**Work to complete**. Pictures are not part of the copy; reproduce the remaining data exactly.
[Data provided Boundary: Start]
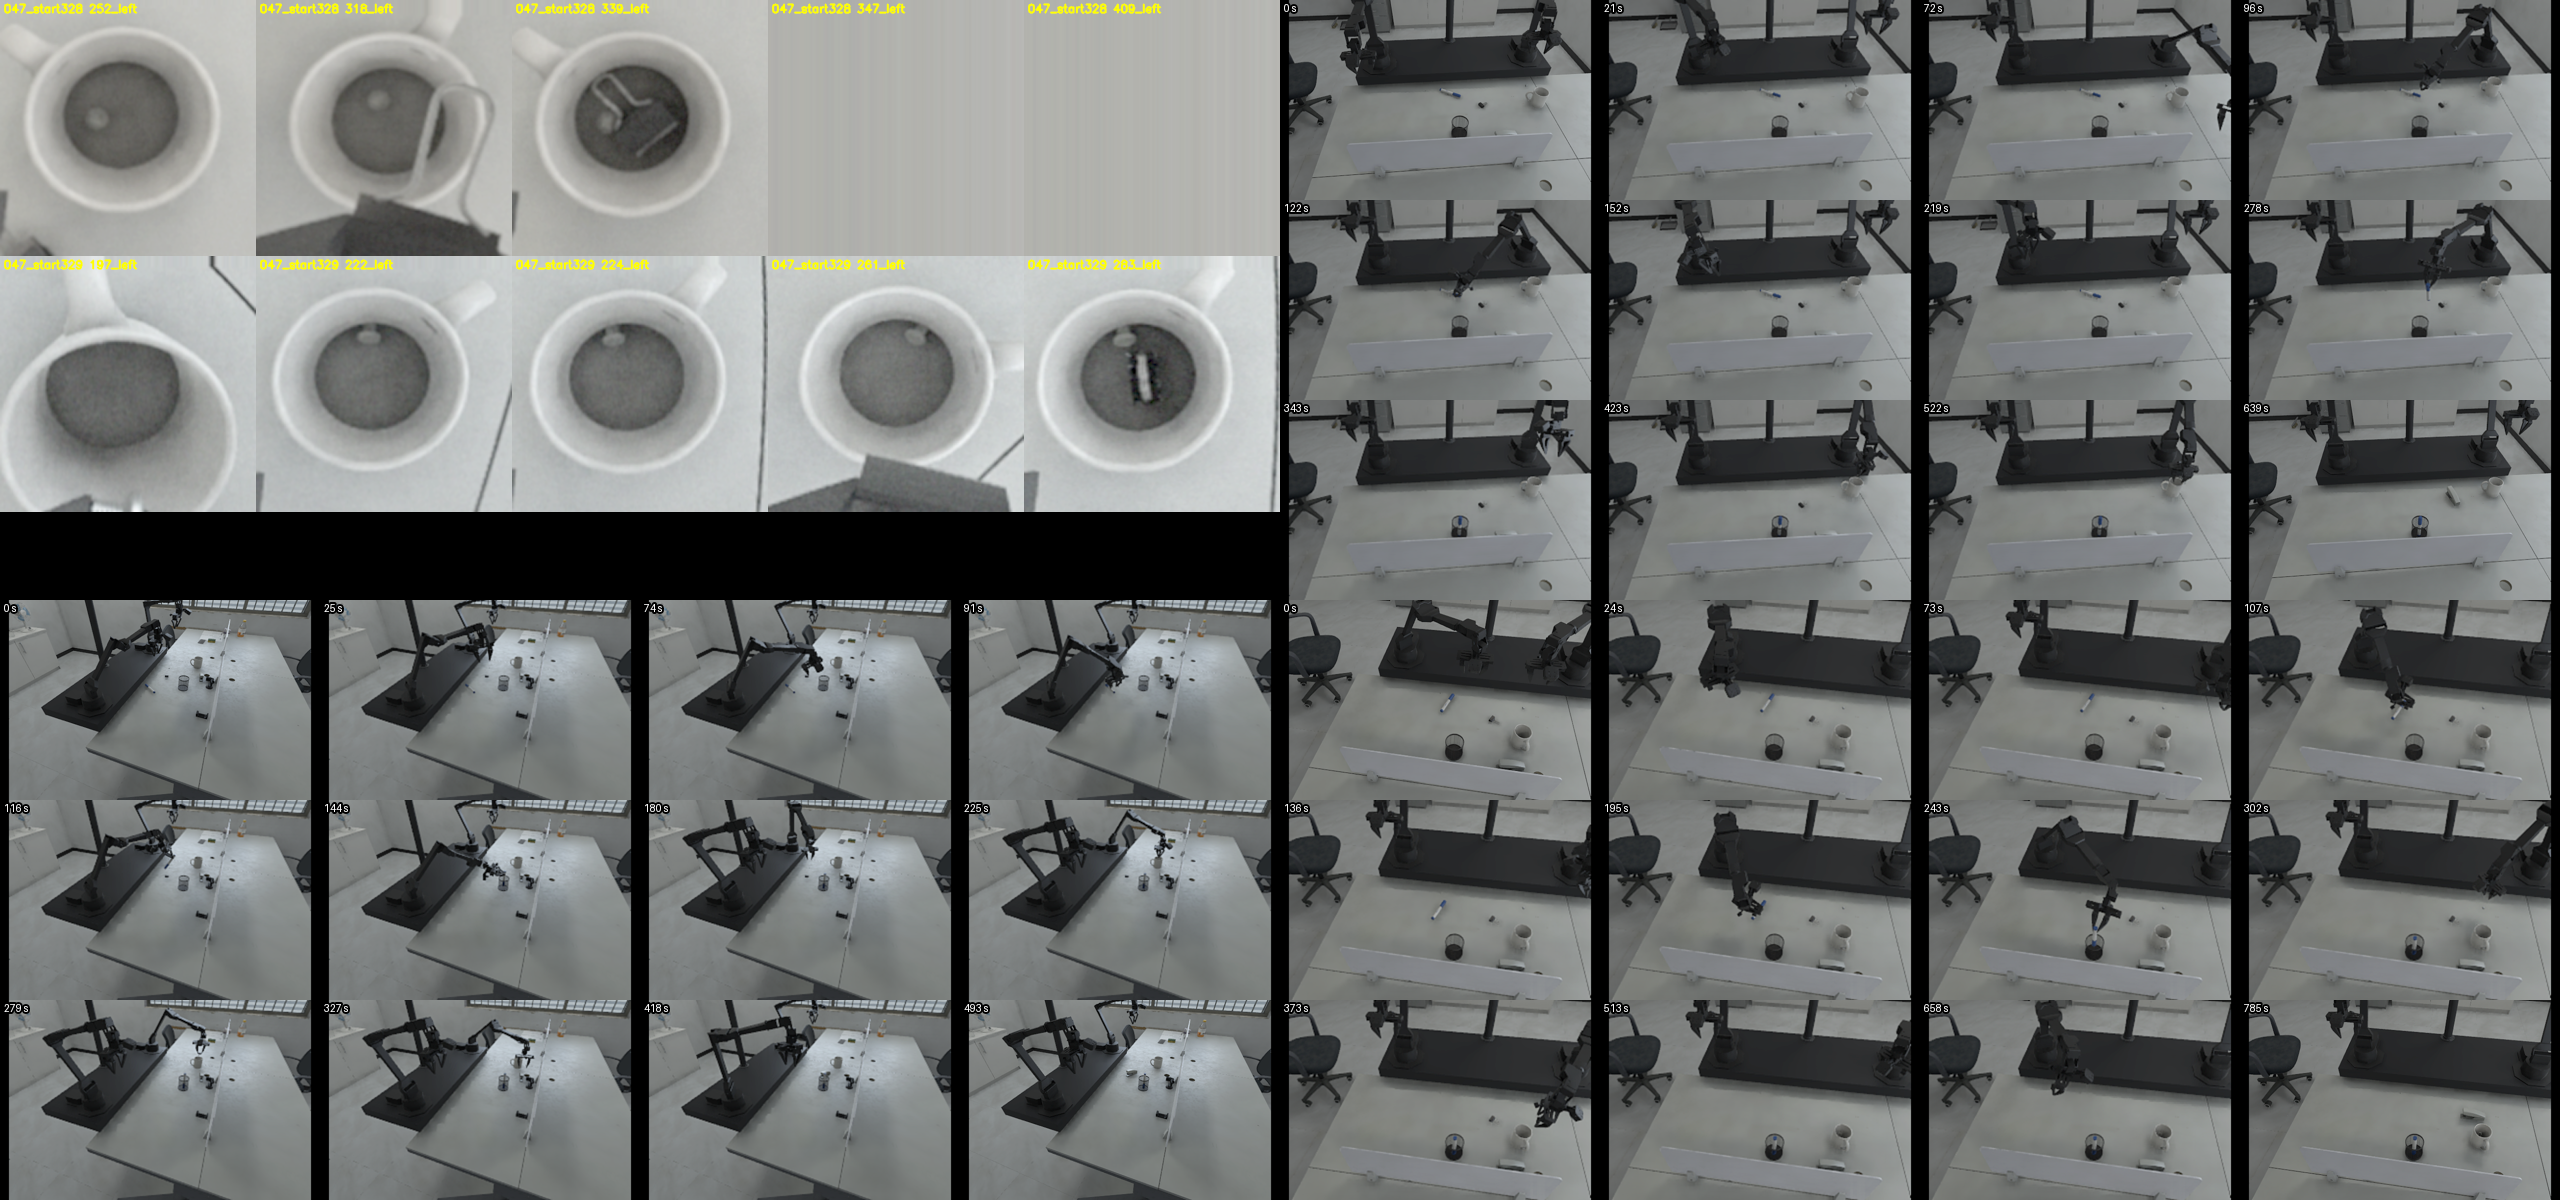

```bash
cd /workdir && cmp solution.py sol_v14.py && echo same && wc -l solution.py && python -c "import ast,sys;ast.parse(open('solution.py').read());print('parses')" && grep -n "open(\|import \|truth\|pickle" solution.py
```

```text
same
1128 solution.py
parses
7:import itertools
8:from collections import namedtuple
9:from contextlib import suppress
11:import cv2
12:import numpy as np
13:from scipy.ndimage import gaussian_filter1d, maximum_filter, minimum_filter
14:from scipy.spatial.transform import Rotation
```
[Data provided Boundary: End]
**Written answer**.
```bash
cd /workdir && cmp solution.py sol_v14.py && echo same && wc -l solution.py && python -c "import ast,sys;ast.parse(open('solution.py').read());print('parses')" && grep -n "open(\|import \|truth\|pickle" solution.py
```

```text
same
1128 solution.py
parses
7:import itertools
8:from collections import namedtuple
9:from contextlib import suppress
11:import cv2
12:import numpy as np
13:from scipy.ndimage import gaussian_filter1d, maximum_filter, minimum_filter
14:from scipy.spatial.transform import Rotation
```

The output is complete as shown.